Negative to positive conversion of GLUT-1 in the metastasis was seen preferentially in cases that received (neo)adjuvant chemotherapy which may be related to the resulting genetic drift [34] and treatment-related clone selection [35, 36].

CAIX and GLUT-1 expression in the primary tumor were associated with a high MAI, which can be explained.

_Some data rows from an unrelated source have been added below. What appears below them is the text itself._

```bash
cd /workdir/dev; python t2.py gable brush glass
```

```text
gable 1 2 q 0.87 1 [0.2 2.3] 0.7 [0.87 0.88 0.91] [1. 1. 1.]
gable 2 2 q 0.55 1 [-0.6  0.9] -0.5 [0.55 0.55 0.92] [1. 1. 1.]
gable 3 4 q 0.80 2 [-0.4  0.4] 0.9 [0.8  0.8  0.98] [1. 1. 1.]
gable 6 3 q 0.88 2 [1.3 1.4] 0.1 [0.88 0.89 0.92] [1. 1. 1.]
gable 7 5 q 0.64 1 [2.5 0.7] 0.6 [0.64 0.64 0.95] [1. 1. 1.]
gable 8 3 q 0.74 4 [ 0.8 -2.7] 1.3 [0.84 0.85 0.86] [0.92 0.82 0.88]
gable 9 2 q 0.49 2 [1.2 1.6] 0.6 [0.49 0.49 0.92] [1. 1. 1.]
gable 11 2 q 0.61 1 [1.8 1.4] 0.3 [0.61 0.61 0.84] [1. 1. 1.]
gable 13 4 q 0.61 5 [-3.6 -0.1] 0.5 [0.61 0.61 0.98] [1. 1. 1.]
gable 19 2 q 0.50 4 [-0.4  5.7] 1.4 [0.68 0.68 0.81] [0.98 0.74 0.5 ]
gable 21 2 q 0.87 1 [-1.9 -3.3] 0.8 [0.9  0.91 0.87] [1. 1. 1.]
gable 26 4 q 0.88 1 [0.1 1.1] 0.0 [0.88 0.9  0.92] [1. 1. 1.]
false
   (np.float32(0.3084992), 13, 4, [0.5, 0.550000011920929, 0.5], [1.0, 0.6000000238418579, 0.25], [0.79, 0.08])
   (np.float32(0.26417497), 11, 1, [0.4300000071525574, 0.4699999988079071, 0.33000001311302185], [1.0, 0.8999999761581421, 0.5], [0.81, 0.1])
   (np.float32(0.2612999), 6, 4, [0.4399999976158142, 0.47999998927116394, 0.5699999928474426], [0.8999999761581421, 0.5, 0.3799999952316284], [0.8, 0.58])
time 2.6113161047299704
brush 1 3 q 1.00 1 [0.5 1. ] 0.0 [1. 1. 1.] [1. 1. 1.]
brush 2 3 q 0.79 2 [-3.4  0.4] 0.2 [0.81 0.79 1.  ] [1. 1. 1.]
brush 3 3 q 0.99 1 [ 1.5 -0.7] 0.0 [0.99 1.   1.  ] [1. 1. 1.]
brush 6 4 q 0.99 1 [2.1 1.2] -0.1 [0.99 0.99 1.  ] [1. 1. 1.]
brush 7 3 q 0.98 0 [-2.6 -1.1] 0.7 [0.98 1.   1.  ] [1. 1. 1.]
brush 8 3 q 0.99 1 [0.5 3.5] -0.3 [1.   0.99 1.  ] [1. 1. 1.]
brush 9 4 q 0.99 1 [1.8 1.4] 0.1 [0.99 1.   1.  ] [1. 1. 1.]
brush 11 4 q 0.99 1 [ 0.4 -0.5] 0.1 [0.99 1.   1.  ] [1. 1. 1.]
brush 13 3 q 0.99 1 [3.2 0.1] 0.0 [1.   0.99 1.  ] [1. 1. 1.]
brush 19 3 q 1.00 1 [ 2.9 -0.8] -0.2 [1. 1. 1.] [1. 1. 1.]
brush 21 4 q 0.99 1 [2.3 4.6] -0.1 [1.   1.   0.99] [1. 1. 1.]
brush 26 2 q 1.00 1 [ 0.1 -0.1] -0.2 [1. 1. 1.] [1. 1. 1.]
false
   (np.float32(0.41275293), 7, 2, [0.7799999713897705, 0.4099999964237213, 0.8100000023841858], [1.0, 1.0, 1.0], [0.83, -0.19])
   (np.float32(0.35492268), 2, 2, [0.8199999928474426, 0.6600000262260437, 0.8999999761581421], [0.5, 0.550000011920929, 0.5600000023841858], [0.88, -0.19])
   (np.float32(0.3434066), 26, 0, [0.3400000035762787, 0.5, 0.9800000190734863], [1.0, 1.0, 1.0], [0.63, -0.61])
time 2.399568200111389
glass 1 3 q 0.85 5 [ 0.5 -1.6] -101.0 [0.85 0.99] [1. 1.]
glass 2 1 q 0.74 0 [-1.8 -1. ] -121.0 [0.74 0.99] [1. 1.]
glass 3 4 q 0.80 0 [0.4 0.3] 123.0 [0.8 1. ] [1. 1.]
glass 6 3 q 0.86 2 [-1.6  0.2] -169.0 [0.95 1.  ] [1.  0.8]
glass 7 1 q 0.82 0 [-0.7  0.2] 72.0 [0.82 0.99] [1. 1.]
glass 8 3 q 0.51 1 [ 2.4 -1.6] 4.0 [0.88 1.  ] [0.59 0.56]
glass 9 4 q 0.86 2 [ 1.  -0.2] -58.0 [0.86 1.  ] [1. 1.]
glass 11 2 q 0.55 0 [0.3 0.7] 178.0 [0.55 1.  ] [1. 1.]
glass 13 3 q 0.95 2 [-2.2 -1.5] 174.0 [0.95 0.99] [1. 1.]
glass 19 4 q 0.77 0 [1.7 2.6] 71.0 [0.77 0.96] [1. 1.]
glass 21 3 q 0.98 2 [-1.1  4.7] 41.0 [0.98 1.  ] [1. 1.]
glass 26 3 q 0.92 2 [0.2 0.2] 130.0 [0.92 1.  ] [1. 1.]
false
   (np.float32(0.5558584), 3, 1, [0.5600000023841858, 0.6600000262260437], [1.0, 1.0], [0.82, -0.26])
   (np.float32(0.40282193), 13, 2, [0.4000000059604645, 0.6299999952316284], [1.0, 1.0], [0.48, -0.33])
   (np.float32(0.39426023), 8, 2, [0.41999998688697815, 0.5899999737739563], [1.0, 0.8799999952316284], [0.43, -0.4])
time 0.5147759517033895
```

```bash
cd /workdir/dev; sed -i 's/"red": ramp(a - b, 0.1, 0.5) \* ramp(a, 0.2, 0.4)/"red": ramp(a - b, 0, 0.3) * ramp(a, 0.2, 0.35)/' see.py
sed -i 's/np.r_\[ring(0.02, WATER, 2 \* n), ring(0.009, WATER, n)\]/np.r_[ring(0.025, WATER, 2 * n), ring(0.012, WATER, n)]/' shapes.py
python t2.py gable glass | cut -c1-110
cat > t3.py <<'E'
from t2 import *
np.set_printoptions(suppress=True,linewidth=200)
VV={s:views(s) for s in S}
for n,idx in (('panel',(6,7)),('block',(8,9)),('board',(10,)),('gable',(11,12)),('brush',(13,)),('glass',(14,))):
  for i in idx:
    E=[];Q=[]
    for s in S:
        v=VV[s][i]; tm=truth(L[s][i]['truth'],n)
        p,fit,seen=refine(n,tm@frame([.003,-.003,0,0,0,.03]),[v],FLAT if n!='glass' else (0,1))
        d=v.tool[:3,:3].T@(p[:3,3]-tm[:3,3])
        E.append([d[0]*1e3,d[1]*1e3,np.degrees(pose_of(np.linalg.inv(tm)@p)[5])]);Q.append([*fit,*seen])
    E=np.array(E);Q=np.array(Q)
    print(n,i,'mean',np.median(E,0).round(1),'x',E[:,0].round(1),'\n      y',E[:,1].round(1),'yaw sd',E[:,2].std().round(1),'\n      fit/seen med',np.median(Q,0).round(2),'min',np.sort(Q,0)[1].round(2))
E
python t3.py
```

Preanalytical (e.g. fixation and processing) and analytical (e.g. staining and scoring of IHC) variability have to be taken into account as possible confounding factors in this study [3739]. In addition, intratumoral heterogeneity may lead to a false-positive or false-negative result in a small biopsy sample [40], as is the case in tissue microarrays. Nonetheless, the use of tissue microarrays is accepted in diagnostic and prognostic biomarker studies [41]. A general approach is that a cohort or database with larger sample numbers allows smaller core diameters [42] and as a consequence most studies use 2–3 cores of 0.6 mm per sample [43], as was the case for our study. Since EGFR overexpression is fairly rare in breast cancer [20], the sample size in the present study might have been insufficient to render significant results for this specific biomarker.

Conclusion

Claudin-4 is frequently expressed in primary breast cancers but especially in their metastases and is thereby an attractive membrane bound molecular imaging and drug target. Conversion in expression of the studied proteins from the primary tumor to metastases was fairly frequent, except for IGF1R, implying that the expression status of metastases cannot well be predicted from the primary tumor, probably necessitating biopsy for reliable assessment.